Por: Jorge A. Castañeda Morales
Aunque con unas horas de retraso, por fin tenemos paquete económico. No es el mejor presupuesto de la historia, como presume el gobierno, ni el peor que nos llevará a la ruina, como vocifera la oposición sin rumbo. Es, en gran medida, un presupuesto inercial que ilustra de nuevo las debilidades estructurales del Estado mexicano, sobre las que vale la pena hacer algunos apuntes.
El presupuesto apunta a un déficit, entendido en la medida más amplia como los RFSP, de 4.1% del PIB, mientras que el de este año se revisó a 4.3 por ciento. Tanto las cifras actuales como los pronósticos del próximo año son altos, pero apuntan en la dirección correcta. Conviene recordar que la administración anterior dejó a su “sucesora” un déficit de 5.7% del PIB, muy por encima de lo sostenible en una economía crónicamente estancada.
En ingresos, se prevén recursos presupuestarios totales equivalentes a 22.5%, un ligero aumento frente a los del año en curso, estimados en 21.9% y que quedaron cortos respecto al monto aprobado por el Congreso. Los tributarios crecerían al 15.1% del PIB a partir de nuevos impuestos especiales y algunos ingresos tarifarios. A ello se suma la esperanza de que, una vez más, los ingresos petroleros complementen, aunque este año volvieron a quedarse cortos. Estamos, otra vez, ante ingresos tributarios muy bajos que se sueña complementar con ingresos petroleros, aunque México ya no sea un país petrolero. La baja recaudación es una de las debilidades crónicas del Estado mexicano. Hablar de reforma fiscal se volvió un lugar común: si fuera tan sencillo elevar la recaudación, ya se hubiera hecho.
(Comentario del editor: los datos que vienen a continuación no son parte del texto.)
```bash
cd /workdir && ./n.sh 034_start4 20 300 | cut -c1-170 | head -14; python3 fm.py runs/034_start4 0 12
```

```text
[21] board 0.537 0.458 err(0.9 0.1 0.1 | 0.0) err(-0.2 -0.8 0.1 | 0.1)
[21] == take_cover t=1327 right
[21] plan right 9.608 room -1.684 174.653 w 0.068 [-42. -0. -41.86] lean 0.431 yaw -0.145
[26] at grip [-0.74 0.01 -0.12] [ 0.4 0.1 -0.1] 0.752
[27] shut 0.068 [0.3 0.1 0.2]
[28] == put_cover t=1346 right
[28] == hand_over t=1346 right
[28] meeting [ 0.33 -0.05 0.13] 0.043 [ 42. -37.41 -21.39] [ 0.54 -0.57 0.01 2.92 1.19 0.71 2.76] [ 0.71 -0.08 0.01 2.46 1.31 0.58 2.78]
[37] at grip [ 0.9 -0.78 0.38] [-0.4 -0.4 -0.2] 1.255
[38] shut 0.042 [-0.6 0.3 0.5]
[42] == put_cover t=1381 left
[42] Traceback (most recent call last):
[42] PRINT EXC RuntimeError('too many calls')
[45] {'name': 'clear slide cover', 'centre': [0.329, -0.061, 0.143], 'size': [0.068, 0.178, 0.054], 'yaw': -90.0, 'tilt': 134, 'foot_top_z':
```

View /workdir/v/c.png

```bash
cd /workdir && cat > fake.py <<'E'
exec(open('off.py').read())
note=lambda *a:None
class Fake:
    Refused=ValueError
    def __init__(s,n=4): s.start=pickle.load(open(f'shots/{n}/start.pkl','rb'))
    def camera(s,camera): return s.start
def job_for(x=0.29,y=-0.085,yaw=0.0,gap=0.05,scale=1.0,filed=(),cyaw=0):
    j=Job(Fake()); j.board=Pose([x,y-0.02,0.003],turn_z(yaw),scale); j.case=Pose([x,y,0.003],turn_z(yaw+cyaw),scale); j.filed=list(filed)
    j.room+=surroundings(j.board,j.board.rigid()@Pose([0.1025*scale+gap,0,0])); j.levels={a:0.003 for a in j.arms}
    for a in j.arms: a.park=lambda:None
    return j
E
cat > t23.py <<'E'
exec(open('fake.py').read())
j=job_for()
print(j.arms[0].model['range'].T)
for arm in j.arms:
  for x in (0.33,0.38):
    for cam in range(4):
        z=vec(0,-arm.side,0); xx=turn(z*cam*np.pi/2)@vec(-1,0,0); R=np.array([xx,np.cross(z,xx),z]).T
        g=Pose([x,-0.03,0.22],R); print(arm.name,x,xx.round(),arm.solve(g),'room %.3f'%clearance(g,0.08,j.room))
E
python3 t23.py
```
Esta debilidad crónica en los ingresos se refleja también en el lado del gasto. Aunque el presupuesto total supera los 10 billones de pesos, el margen de maniobra es casi nulo. Los gastos “rígidos” —transferencias a estados (aportaciones y participaciones), programas sociales, pensiones contributivas y no contributivas, y el costo financiero— representan aproximadamente 67% del gasto total para 2026.
El margen de maniobra del gobierno se reduce a ese 33% restante, de donde debe cubrir salud, educación, seguridad, servicios públicos, etc. Esta rigidez y la imposibilidad de salir de ella por las limitantes de ingresos y los pasivos que tiene el gobierno, hacen prácticamente imposible llevar a cabo grandes cambios de política pública en salud, educación o seguridad: todos ellos problemas estructurales de México para los que, simplemente, no hay recursos.
En este contexto, es de celebrarse el repunte de la inversión pública. Se anuncia un presupuesto de programas y proyectos prioritarios de inversión por 526,000 millones de pesos. De estos, los trenes tienen 104,000 millones —en rutas que parecen tener más sentido que el Tren Maya—, además de una inversión significativa para Pemex y CFE que supera los 300,000 millones de pesos. Ayuda, aunque en el caso de la CFE se requieren muchos más recursos para nuevas plantas de generación y la urgente inversión en transmisión. Pemex, además de este presupuesto, recibirá una transferencia de 263,000 millones de pesos —casi 15,000 millones de dólares— para hacer frente a los enormes pagos de deuda que le esperan el próximo año.
En resumen, es un presupuesto conservador e inercial. Pero las debilidades crónicas del Estado mexicano, que se han manifestado desde el 2000, siguen ahí. Tenemos un Estado que recauda poco —y que tampoco puede justificar políticamente un aumento— y que está atado de manos para definir sus prioridades de gasto.